Вся ненависть к человеческому роду заключена в одном слабом теле, которое требует безукоризненной верности и любви от своего покорнейшего раба. Но история была бы про нарциссизм, если бы не присутствие в ней Темного Князя, развлекающегося с невинными чувствами мученика.
Приведённый ознакомительный фрагмент книги «Покорно Жаждущий» предоставлен нашим книжным партнёром — компанией ЛитРес.
Купить и скачать полную версию книги в форматах FB2, ePub, MOBI, TXT, HTML, RTF и других
В Тени Солнца
Нежный, бархатистый женский голос, будто певчая птичка, вырывался на волю, чтобы разбудить парня, этим же занимались и солнечные июньские лучи, пробивавшиеся в комнату:
— Афоня! Афоня, ну же. Уже половина восьмого часа, ты проспишь учёбу! — тучная женщина подлетела на своих коротеньких ногах к спящему и ущипнула его за ухо, хозяин же уха поморщился и почесал его, выдавая короткий ответ, как в советских телеграммах:
— Мам, первая философия, он снова будет нести всякий бред, не пойду… — он не успел окончить, как внезапный шлепок полотенца-предателя пришёлся ему в бок, который парень, кстати, тоже потом почесал.
— Ты на него посмотри, — вся речь пронизана негодованием, но происходит на нежных и ласковых тонах, — учится он, значит, в университете, а, оказывается, просто числится в нём. Афоня, послушай мать, взрослая женщина, знаешь ли. Великие люди никогда не отлынивали и не бегали от знаний, как это делаешь ты, хотя некоторым из них они давались очень тяжело. — серые глаза, напоминавшие пасмурное небо, обитое грустными облаками, выражали серьёзность, смотря на закутавшееся в одеяло тельце. Она не хотела ругать его, лишь подсказать правильный путь, который сама не прошла, она хотела лучшего для своего сына, а он противился, отворачивая лицо к стене и закрываясь подушкой, что разбивало её сердце, причиняя неимоверную, нестерпимую боль, которую может испытать лишь мать.

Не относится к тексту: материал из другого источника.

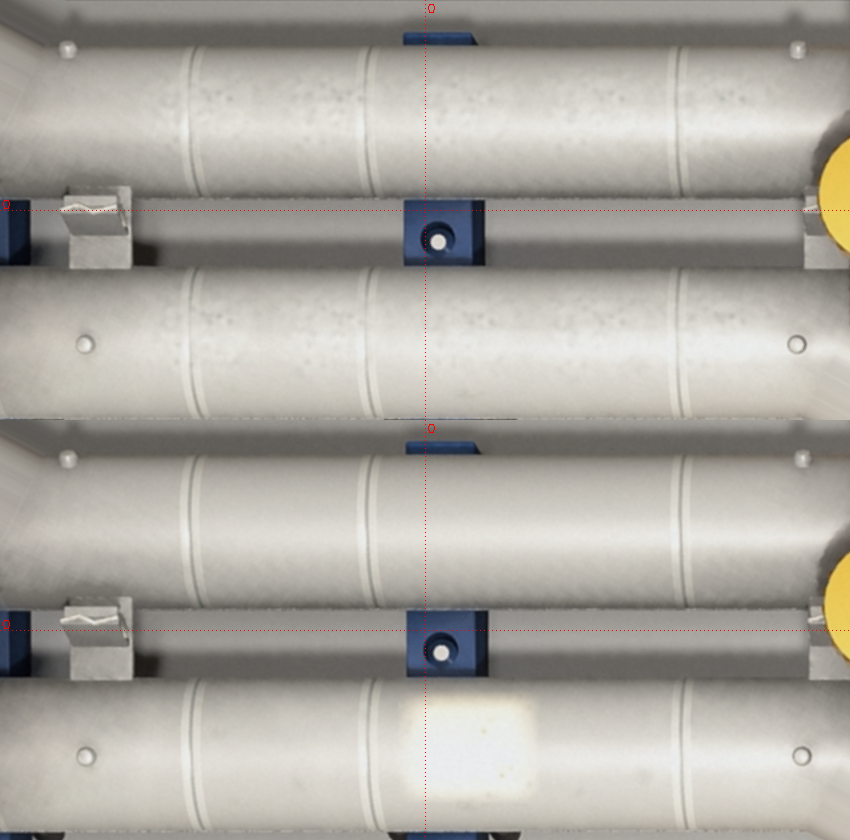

Женщина шмыгнула носом, больше походившим на картошку. Вытерла глаза и над верхней губой белым платком, переливающимся на солнце, его можно было бы использовать для прекрасных натюрмортов. Яблоки и груши, размещённые на нём, да графинчик с чем-нибудь горячительным, прекрасно бы смотрелись в скупе с ним, но только сейчас он служит единственным утешением для несчастной женщины. Такая обречённость из-за материнской любви, но от этого не избавишься — данное природой никогда не отнимешь, поэтому никакого выбора женщина не имела. Она бросила жалостливый взгляд на сына, заправила такие же кучерявые волосы, как и у её детища, за ухо, а после мигом удалилась с тем же изящество и грацией, с которыми вошла в комнату, но теперь они не вызывали изумления, не заставляли обомлеть от её неземной красоты, присущей только лесным нимфам, теперь её движения походили на марш мертвецов, но мертвецов, не трясущих костям, а гиблых внутри. Как только её тень скрылась за дверным проёмом, сын изволил встать, он не желал видеть её слёзы, потому что ему было плевать, как и многим его сверстникам, на печали и горести своих близких.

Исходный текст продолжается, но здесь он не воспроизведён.